Desencontros
Folha de S. Paulo, 21/11/2009

A solidão dos números primos, de Paolo Giordano

Em "A solidão dos números primos", Paolo Giordano aborda situações limítrofes sem cair no sentimentalismo

CRISTOVÃO TEZZA

ESCOLHER SITUAÇÕES limítrofes como objeto de ficção -deficientes mentais e físicos, doenças incuráveis, sociopatias ou mesmo simples crianças pelas quais se vê o mundo- é operação arriscada. É grande a chance de o texto resvalar para casos médicos exemplares, manuais de sobrevivência ou sentimentalismo derramado que se transforma na alegria do cinema de massa. Mas às vezes a expectativa se quebra e acontece boa literatura. É o caso de "A Solidão dos Números Primos", romance de estreia do italiano Paolo Giordano, de 28 anos.

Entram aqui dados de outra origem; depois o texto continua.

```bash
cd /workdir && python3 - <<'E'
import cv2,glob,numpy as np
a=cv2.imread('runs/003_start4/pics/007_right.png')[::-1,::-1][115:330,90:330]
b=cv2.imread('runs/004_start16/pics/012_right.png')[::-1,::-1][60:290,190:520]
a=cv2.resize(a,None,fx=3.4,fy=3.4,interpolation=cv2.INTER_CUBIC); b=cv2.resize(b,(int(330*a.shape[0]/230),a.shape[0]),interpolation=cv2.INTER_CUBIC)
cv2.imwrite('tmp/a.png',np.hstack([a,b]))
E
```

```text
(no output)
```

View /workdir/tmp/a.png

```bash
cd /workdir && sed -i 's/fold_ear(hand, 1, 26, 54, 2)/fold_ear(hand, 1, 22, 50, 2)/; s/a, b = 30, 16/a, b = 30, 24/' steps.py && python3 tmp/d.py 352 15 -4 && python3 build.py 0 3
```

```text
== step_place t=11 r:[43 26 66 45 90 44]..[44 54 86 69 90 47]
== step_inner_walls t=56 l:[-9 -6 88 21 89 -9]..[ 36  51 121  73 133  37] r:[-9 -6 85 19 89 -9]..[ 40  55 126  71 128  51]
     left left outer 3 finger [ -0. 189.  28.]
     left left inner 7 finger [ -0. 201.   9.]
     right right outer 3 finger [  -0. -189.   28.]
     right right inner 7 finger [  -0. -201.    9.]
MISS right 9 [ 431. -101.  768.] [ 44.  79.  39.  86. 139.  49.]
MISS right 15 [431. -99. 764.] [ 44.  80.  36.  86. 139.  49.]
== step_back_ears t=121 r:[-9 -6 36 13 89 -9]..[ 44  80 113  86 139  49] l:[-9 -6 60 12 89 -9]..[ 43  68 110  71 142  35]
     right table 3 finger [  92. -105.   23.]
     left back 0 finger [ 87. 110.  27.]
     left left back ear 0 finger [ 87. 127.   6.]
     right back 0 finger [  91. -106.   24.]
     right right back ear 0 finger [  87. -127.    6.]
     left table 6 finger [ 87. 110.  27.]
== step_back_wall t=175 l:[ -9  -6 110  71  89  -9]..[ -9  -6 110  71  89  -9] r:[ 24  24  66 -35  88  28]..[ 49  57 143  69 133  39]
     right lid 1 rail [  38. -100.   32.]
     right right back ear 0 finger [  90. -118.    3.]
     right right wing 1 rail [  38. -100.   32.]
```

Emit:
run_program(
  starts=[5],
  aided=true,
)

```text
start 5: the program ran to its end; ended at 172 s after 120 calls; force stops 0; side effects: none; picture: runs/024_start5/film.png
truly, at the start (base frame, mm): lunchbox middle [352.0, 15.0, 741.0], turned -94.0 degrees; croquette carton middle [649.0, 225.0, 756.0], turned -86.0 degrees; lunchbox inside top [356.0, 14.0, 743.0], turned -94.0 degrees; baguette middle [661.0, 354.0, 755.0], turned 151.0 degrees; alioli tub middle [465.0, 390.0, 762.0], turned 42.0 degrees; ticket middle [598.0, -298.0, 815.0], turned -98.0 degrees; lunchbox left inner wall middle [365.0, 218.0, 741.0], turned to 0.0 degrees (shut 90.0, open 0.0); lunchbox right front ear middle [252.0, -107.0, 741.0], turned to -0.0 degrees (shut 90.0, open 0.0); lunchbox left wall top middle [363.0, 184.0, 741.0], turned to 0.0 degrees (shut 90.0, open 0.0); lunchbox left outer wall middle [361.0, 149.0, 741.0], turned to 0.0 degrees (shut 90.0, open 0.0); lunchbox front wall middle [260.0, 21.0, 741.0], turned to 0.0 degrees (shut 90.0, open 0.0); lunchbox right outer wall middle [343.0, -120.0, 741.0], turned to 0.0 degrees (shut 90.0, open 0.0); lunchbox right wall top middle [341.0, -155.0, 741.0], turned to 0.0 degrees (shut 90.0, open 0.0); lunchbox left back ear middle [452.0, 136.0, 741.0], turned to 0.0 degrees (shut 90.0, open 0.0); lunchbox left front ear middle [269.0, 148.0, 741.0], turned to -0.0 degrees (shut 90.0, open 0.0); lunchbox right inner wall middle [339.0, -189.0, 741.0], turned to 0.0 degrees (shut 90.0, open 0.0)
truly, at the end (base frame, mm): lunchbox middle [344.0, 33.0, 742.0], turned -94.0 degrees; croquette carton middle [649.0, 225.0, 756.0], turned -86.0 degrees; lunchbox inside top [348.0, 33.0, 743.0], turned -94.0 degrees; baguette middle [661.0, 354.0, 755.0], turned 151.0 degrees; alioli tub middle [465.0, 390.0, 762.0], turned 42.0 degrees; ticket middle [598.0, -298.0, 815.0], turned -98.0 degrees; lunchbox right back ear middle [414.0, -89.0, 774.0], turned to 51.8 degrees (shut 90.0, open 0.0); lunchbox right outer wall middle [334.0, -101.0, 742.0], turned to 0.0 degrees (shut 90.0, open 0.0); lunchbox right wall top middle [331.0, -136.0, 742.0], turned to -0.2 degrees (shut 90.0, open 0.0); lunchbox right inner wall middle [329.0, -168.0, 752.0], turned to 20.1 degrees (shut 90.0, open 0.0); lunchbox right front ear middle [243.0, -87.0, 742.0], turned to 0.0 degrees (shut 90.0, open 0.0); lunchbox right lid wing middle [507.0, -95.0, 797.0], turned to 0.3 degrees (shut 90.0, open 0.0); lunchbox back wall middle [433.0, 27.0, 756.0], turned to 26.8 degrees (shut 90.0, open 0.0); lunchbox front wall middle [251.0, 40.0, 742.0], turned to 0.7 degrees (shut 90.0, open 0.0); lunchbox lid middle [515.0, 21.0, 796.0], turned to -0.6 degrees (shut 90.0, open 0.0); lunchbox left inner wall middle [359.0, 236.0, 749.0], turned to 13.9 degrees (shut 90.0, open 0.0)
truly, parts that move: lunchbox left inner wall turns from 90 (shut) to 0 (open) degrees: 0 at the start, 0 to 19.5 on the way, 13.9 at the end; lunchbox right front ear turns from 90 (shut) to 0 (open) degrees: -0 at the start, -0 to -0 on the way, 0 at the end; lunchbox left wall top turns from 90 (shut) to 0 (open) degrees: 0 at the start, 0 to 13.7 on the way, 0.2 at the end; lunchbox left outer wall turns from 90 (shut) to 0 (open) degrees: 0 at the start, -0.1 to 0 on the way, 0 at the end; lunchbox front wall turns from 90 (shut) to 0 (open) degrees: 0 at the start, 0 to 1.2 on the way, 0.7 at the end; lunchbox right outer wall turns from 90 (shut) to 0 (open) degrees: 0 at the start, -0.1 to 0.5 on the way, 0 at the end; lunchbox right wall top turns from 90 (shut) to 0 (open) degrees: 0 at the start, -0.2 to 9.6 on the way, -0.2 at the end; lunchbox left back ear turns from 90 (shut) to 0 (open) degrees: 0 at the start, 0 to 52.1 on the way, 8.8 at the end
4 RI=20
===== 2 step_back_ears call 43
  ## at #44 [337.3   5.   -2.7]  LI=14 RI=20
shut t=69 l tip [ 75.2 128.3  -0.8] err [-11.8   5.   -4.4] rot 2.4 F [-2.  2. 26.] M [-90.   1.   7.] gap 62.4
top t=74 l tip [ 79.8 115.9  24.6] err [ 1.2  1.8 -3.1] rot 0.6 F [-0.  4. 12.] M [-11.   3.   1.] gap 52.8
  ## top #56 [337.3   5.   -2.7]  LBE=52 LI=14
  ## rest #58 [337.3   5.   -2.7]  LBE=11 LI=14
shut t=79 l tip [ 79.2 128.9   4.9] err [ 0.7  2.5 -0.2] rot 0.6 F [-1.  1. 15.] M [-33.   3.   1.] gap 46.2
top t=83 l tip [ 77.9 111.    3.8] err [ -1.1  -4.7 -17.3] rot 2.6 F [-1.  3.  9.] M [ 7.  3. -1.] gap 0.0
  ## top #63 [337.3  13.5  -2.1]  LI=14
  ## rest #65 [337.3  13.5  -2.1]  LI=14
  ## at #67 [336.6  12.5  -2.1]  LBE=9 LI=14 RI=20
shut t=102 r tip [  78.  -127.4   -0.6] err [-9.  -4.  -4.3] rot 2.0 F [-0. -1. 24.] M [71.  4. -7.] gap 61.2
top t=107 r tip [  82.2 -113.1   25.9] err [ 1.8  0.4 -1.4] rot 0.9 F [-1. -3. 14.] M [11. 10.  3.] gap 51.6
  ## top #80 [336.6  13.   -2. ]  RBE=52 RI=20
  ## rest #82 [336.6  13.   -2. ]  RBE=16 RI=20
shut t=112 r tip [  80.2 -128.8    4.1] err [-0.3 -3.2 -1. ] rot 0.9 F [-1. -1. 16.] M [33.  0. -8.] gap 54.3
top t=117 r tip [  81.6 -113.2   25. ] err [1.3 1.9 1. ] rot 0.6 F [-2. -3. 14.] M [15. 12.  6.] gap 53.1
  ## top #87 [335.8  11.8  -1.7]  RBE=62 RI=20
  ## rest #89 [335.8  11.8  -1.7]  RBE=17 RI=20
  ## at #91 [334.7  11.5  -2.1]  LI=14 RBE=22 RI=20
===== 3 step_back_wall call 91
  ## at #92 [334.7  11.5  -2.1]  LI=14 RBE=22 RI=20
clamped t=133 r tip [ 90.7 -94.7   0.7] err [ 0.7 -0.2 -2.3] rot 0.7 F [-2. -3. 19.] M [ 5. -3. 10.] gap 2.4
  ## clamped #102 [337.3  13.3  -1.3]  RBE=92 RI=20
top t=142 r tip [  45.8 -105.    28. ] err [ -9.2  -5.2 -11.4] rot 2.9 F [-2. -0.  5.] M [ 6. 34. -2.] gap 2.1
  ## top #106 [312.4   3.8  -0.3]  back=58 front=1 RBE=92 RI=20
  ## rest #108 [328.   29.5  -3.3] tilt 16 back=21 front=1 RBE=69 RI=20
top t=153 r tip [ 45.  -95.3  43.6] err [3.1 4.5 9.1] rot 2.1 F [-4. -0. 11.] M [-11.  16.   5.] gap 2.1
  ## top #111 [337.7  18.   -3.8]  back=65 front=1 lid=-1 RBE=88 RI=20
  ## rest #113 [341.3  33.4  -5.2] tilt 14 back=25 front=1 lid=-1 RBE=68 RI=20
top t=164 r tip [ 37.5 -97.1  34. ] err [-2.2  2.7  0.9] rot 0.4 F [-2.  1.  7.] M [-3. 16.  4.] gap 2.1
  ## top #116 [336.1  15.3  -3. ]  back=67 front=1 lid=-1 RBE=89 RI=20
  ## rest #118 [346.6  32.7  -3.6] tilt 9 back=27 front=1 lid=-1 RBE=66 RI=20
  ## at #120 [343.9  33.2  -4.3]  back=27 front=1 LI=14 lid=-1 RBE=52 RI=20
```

Em sete momentos, o livro conta uma história de desencontros que giram em torno de Mattia e Alice, com dois pontos de partida traumáticos. Quando menino, envergonhado da irmã deficiente mental, Mattia resolve deixá-la esperando numa praça em vez de levá-la junto a uma festa de aniversário; ao voltar, ela desapareceu. Essa chave moral, aqui desabada nas costas de uma criança, é um forte tema literário da consciência do indivíduo moderno. Podemos encontrá-la desde o dilema de "Lord Jim" (1900), de Joseph Conrad, até no recente "Reparação" (2001), de Ian McEwan. Nessa duríssima solidão ética, a pergunta que a ficção tenta responder é se a vida pode ser recomposta nos seus próprios limites, sem recorrer à tolerância sentimental do narrador e a suas armas românticas de artifício moral ou religioso.

O outro eixo narrativo, Alice, é uma criança esmagada pela autoridade do pai. Obrigada a esquiar, o que ela odeia, sofre um acidente que a deixará aleijada. Anoréxica, de uma magreza assumida como um escudo contra o mundo, ela crescerá sem companhia -ou como um outro "número primo", na imagem de Mattia, que vem a se tornar um matemático de gênio, na mesma intensidade com que se mostra incapaz de manter uma vida social mínima. Refugiando-se nas relações numéricas e espaciais abstratas com que desenha o mundo, acaba por superar seu desejo de automutilação -a palma de sua mão é uma ruína de cicatrizes.

O terceiro personagem importante é fugaz -Denis, que pela inclinação homoerótica parece dar ao livro apenas um equilíbrio politicamente correto e não uma função real e, por isso mesmo, some da história de um ponto em diante. Mas a distante relação entre Mattia e Alice se sustenta compassadamente do começo ao fim. A história é contada por um frio narrador onisciente. Sente-se nele, em escala menor, a sombra de uma prosa italiana que tem em Alberto Moravia (1907-1990) seu grande mestre. A um tempo discreta e implacável, atenta tanto ao indivíduo quanto às forças externas, tem o olho agudo para as "minúsculas fendas que aparecem num relacionamento onde a vida, mais cedo ou mais tarde, consegue introduzir uma alavanca e abrir caminho".